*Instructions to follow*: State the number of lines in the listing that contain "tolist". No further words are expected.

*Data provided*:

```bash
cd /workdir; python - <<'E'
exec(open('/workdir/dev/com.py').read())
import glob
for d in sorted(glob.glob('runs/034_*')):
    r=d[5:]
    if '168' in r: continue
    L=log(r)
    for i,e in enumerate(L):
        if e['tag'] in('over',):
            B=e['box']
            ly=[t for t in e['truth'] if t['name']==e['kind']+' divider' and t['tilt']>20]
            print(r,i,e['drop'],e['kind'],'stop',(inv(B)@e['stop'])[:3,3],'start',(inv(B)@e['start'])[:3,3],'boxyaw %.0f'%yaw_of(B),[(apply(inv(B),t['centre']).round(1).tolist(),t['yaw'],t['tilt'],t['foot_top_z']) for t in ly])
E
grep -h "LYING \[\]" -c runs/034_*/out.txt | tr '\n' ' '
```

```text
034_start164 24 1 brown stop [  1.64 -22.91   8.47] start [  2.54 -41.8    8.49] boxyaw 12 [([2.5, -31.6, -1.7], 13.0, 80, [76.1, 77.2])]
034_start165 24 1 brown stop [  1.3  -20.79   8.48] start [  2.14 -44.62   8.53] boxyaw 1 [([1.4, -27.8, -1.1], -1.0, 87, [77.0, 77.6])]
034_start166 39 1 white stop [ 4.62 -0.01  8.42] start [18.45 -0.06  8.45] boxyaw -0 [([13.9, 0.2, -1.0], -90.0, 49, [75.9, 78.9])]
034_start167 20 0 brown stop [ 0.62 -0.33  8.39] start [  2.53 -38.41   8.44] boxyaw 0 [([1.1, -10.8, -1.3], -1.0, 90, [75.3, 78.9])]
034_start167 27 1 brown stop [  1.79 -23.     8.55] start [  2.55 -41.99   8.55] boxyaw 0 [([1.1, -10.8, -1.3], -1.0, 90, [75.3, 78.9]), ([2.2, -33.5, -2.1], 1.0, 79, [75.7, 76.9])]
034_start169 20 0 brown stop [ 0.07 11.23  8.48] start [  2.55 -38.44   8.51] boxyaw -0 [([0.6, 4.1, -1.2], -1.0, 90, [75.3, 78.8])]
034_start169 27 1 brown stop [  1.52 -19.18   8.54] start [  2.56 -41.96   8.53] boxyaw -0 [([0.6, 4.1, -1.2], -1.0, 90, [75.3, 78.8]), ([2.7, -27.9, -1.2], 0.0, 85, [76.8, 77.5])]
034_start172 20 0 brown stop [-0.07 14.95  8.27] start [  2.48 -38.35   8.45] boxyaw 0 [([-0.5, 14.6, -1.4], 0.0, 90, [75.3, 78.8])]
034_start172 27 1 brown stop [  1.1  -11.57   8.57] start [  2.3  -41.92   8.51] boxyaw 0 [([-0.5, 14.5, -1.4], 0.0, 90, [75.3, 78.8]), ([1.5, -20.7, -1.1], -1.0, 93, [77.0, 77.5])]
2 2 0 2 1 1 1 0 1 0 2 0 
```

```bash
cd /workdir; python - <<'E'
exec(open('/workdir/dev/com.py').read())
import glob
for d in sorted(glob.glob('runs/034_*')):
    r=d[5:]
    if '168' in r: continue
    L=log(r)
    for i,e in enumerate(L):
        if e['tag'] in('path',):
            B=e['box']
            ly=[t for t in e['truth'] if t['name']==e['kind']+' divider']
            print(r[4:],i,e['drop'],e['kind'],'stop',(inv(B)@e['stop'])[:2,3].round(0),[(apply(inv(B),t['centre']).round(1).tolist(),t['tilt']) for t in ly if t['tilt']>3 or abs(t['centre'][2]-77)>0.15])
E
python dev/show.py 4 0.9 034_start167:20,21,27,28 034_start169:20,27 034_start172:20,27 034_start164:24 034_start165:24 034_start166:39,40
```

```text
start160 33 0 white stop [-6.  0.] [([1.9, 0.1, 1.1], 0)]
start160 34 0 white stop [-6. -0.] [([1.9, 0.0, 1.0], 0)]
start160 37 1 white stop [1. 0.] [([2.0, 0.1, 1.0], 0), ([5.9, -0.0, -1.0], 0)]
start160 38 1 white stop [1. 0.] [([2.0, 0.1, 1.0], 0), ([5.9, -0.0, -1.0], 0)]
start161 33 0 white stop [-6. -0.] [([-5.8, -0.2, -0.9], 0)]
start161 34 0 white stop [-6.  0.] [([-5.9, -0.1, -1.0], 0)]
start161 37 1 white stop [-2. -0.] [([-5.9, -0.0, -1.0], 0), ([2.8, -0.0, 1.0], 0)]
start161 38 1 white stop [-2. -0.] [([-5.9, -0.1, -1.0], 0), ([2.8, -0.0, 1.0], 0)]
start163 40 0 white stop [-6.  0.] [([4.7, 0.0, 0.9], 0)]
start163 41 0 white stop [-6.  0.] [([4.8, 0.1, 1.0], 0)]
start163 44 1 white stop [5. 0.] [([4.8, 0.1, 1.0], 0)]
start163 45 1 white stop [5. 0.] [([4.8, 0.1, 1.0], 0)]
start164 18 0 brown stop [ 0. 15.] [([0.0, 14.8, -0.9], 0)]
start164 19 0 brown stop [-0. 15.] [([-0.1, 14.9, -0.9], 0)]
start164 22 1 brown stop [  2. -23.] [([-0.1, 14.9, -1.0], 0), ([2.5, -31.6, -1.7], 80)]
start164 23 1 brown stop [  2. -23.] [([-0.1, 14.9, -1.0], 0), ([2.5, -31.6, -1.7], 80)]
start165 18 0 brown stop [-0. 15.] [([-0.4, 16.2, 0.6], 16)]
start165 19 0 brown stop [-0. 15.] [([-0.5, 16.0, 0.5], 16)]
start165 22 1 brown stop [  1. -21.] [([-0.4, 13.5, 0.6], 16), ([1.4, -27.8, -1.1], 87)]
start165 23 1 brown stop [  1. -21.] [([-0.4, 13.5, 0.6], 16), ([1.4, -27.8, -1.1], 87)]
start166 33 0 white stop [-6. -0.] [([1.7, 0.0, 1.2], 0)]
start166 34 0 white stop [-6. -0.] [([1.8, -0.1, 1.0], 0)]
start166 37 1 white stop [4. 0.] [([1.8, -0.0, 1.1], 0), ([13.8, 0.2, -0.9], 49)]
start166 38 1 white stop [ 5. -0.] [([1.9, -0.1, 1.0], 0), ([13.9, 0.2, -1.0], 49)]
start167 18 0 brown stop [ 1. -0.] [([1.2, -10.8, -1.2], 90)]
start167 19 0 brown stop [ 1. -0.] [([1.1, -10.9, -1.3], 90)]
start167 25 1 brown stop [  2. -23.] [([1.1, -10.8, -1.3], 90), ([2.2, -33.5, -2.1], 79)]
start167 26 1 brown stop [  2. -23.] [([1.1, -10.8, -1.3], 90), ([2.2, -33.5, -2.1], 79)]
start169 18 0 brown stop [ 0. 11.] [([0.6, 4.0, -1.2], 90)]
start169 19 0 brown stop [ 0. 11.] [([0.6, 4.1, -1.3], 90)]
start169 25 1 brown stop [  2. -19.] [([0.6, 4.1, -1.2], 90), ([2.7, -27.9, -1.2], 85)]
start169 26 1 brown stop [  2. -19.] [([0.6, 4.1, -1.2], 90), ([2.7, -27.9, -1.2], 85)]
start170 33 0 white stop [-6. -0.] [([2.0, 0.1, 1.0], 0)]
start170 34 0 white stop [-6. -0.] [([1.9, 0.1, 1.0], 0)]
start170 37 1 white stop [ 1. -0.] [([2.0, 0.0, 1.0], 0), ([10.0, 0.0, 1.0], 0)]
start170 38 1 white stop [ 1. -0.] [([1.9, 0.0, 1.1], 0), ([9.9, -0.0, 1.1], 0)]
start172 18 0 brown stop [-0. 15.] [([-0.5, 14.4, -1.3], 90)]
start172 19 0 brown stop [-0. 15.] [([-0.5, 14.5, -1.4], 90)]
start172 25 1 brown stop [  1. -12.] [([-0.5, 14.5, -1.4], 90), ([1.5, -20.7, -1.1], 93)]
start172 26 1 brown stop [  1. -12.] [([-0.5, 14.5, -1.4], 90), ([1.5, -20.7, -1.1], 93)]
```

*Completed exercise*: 2